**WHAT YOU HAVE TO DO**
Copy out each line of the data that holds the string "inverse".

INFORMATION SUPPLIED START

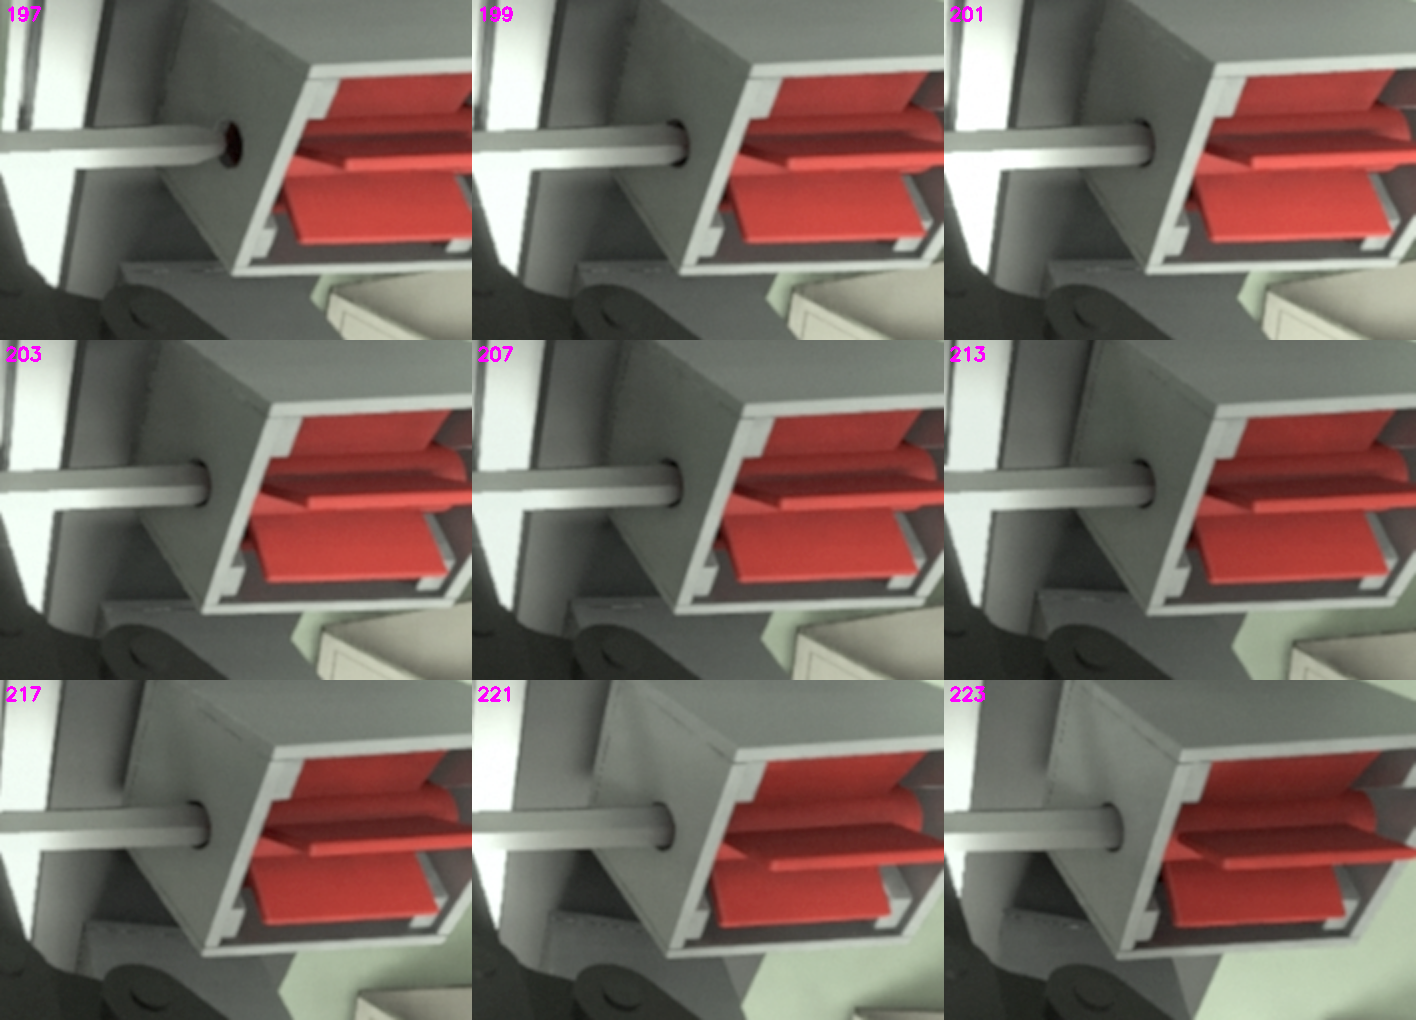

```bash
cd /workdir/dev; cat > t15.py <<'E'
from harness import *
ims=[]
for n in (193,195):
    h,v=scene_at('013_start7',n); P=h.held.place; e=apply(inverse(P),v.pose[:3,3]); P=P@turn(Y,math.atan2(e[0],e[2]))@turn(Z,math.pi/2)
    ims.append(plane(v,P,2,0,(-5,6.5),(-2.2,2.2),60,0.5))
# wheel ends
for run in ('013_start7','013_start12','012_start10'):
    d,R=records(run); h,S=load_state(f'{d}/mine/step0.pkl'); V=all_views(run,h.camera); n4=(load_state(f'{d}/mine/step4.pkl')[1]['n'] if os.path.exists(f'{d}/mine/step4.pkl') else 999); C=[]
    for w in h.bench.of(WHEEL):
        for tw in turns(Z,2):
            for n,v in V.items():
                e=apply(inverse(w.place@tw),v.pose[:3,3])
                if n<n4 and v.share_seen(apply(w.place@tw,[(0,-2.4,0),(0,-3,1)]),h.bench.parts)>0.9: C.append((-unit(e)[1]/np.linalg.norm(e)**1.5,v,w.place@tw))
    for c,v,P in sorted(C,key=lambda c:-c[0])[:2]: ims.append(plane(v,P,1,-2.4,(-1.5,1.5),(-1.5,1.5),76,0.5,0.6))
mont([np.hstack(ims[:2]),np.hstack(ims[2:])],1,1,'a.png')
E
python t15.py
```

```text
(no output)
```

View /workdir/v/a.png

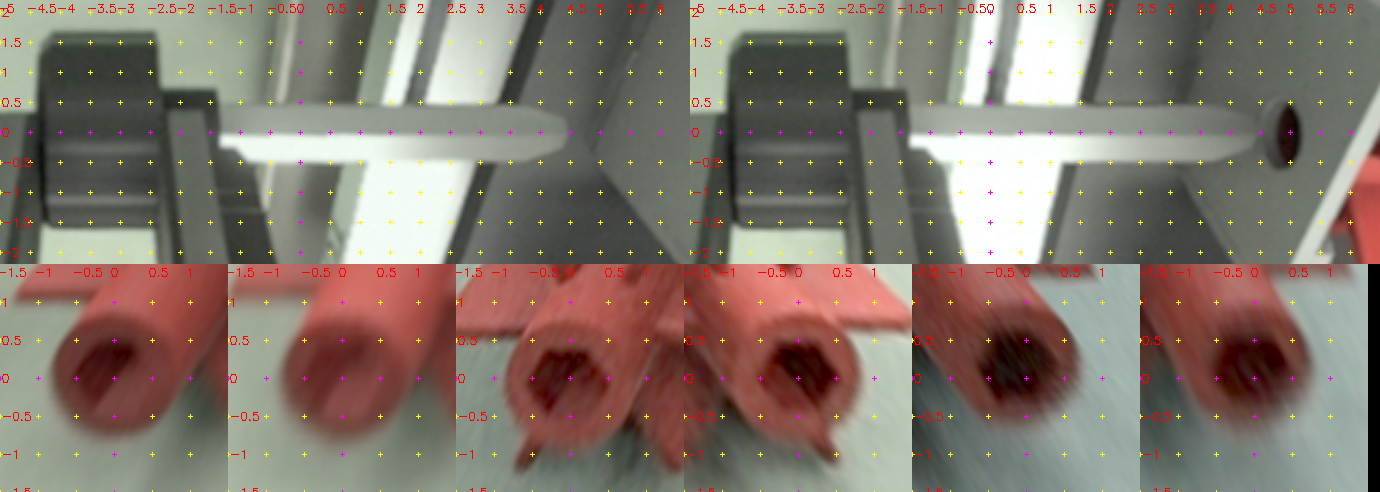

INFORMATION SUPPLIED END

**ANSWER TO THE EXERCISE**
    h,v=scene_at('013_start7',n); P=h.held.place; e=apply(inverse(P),v.pose[:3,3]); P=P@turn(Y,math.atan2(e[0],e[2]))@turn(Z,math.pi/2)
                e=apply(inverse(w.place@tw),v.pose[:3,3])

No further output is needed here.